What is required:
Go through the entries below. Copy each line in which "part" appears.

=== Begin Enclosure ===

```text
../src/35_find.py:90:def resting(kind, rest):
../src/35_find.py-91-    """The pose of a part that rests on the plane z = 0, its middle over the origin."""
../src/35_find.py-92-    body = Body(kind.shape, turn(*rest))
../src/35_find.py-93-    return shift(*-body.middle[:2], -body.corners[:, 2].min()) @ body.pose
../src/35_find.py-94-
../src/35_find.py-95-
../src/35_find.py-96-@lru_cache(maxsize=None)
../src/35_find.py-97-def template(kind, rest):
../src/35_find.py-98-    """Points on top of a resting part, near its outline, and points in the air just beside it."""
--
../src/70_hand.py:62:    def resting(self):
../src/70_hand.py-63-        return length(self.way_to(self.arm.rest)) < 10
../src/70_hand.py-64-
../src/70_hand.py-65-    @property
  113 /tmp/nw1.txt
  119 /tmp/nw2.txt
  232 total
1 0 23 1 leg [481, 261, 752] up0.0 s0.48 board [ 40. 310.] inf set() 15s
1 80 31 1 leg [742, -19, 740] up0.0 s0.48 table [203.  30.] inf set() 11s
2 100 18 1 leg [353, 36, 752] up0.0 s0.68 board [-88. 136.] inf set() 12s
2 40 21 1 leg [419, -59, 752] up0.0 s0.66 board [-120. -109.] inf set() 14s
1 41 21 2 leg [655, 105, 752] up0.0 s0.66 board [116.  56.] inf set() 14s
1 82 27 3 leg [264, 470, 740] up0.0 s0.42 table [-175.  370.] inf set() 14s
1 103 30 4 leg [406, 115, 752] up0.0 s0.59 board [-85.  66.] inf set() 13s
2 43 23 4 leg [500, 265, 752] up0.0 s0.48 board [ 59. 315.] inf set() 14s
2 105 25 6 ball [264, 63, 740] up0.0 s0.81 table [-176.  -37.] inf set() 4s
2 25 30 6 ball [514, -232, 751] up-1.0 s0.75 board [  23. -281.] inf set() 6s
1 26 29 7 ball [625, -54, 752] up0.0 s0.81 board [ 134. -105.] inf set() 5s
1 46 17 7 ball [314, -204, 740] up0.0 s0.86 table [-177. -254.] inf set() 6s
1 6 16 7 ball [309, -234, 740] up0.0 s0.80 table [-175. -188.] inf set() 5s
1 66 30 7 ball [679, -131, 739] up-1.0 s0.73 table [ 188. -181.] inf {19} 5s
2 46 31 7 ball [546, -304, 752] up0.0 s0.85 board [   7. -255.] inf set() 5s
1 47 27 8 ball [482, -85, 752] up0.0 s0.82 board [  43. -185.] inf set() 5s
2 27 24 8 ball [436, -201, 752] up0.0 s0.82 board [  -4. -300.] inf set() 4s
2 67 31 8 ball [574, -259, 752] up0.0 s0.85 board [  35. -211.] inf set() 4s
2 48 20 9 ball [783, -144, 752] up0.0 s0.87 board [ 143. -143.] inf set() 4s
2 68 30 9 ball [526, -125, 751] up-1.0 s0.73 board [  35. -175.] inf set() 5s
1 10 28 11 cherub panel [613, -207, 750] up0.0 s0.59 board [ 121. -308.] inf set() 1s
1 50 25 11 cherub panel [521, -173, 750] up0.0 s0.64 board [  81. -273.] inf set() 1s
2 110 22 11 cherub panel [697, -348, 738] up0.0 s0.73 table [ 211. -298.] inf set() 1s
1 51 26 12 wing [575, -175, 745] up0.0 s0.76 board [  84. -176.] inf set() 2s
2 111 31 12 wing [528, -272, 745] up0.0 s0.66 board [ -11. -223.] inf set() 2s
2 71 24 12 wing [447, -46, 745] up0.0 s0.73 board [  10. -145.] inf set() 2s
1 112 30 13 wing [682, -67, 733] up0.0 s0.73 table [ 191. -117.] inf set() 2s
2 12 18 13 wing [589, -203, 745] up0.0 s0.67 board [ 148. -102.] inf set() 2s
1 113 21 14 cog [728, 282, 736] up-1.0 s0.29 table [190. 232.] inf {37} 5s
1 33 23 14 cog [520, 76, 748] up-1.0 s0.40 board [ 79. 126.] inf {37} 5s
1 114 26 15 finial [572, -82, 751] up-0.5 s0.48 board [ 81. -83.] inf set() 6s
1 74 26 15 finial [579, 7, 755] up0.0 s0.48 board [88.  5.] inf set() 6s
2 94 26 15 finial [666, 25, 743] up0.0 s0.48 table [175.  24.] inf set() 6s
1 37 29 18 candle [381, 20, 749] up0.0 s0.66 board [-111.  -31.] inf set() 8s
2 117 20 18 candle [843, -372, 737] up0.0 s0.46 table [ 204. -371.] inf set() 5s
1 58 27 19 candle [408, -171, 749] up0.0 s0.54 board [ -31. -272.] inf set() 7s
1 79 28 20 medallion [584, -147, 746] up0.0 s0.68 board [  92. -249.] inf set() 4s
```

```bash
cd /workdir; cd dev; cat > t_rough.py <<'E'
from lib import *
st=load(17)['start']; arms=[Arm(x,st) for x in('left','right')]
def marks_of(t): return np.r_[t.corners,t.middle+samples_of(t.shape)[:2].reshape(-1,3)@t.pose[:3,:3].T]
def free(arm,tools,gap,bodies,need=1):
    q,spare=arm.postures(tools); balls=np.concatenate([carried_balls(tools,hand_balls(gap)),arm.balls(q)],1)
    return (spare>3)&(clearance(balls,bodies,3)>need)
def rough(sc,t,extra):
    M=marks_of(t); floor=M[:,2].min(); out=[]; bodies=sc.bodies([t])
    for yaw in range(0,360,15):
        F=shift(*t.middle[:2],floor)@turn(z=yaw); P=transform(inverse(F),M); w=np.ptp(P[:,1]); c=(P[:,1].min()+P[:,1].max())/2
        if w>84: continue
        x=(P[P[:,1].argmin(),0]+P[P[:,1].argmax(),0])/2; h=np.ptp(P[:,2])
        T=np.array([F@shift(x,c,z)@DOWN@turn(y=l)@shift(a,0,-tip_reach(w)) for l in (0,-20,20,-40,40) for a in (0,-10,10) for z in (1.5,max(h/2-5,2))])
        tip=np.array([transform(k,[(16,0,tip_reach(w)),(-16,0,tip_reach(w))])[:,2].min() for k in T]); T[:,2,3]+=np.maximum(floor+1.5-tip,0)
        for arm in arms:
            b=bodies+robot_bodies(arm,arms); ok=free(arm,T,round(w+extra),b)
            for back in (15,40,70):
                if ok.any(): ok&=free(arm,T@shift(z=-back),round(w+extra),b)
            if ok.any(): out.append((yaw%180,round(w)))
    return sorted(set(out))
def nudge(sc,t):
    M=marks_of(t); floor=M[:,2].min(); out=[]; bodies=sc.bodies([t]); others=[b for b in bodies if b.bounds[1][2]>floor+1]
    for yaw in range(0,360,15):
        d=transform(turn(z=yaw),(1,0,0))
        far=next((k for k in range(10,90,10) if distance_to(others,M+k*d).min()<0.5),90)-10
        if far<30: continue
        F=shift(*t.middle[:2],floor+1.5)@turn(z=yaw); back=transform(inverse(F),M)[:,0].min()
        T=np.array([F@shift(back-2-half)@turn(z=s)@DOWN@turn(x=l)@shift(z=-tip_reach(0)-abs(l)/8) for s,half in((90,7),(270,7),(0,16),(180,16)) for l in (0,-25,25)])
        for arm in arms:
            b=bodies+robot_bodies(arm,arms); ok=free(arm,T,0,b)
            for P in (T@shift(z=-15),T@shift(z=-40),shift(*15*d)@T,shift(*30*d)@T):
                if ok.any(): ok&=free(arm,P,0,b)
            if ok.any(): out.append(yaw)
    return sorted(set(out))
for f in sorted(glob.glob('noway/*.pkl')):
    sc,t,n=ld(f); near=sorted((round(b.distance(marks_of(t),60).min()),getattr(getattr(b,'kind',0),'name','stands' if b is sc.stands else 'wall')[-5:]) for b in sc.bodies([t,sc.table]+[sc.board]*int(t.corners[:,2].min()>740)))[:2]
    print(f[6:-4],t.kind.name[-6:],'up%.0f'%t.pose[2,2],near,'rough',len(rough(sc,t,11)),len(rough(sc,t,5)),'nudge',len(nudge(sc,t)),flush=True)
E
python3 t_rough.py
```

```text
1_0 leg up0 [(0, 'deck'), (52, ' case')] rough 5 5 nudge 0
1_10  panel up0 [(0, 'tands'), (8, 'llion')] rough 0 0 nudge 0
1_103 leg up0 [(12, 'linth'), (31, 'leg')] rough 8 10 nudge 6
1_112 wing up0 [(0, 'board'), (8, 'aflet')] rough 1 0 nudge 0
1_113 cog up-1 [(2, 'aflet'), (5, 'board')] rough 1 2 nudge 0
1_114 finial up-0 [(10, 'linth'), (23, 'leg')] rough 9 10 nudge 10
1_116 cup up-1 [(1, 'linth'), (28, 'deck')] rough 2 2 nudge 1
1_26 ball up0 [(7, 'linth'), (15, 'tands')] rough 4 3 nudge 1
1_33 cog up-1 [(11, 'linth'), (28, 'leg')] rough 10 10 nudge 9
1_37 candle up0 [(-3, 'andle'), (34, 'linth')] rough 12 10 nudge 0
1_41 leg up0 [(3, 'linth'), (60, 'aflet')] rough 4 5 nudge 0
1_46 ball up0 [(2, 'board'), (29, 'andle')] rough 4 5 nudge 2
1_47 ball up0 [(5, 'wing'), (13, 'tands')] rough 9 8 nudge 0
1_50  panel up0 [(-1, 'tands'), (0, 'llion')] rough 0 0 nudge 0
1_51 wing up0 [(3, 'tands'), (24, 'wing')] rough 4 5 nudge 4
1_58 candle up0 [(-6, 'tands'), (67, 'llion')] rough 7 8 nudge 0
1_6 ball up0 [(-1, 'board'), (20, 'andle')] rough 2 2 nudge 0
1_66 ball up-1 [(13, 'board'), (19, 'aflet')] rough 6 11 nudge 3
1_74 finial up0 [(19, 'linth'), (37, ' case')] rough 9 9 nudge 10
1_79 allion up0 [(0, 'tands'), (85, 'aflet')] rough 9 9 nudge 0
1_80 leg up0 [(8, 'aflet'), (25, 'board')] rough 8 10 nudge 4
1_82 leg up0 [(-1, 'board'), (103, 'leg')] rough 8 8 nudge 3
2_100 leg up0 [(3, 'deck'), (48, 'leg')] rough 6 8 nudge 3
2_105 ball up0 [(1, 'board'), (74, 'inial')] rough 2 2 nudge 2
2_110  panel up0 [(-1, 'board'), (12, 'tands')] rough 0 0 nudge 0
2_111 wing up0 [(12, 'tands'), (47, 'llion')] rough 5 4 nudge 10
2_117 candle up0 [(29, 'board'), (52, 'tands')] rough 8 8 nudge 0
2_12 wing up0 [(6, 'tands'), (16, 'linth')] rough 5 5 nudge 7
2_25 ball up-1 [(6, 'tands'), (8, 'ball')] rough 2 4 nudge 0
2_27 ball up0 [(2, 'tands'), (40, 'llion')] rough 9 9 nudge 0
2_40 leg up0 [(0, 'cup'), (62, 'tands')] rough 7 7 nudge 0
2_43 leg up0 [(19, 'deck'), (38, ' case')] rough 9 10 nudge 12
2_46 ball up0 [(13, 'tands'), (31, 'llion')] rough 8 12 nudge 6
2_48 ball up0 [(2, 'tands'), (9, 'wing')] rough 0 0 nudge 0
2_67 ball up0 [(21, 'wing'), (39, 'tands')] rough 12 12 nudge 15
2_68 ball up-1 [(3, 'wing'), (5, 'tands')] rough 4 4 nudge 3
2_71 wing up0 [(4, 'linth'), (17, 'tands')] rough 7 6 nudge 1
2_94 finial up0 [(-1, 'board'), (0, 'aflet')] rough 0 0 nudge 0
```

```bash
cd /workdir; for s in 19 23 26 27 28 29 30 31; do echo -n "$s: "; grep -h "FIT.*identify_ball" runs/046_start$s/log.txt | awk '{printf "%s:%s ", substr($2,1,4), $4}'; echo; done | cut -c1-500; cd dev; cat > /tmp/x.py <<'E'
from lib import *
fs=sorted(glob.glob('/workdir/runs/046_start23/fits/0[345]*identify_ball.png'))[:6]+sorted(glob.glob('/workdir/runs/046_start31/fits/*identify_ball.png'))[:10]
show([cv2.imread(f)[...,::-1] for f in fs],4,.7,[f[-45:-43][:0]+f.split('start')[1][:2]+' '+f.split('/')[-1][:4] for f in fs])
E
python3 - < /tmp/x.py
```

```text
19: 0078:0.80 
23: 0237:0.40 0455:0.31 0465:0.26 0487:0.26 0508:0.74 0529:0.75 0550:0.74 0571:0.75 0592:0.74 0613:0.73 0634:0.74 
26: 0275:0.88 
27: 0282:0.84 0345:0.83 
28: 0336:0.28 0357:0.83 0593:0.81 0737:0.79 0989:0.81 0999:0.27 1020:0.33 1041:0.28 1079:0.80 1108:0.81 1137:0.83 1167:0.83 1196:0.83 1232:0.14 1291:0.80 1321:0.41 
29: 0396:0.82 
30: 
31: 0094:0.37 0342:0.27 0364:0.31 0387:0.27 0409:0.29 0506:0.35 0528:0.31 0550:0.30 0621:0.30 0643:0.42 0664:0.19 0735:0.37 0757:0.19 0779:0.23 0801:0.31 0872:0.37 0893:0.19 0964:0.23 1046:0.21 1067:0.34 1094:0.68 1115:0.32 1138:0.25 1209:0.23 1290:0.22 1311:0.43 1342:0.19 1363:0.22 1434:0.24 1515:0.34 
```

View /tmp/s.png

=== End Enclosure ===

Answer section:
../src/35_find.py-91-    """The pose of a part that rests on the plane z = 0, its middle over the origin."""
../src/35_find.py-98-    """Points on top of a resting part, near its outline, and points in the air just beside it."""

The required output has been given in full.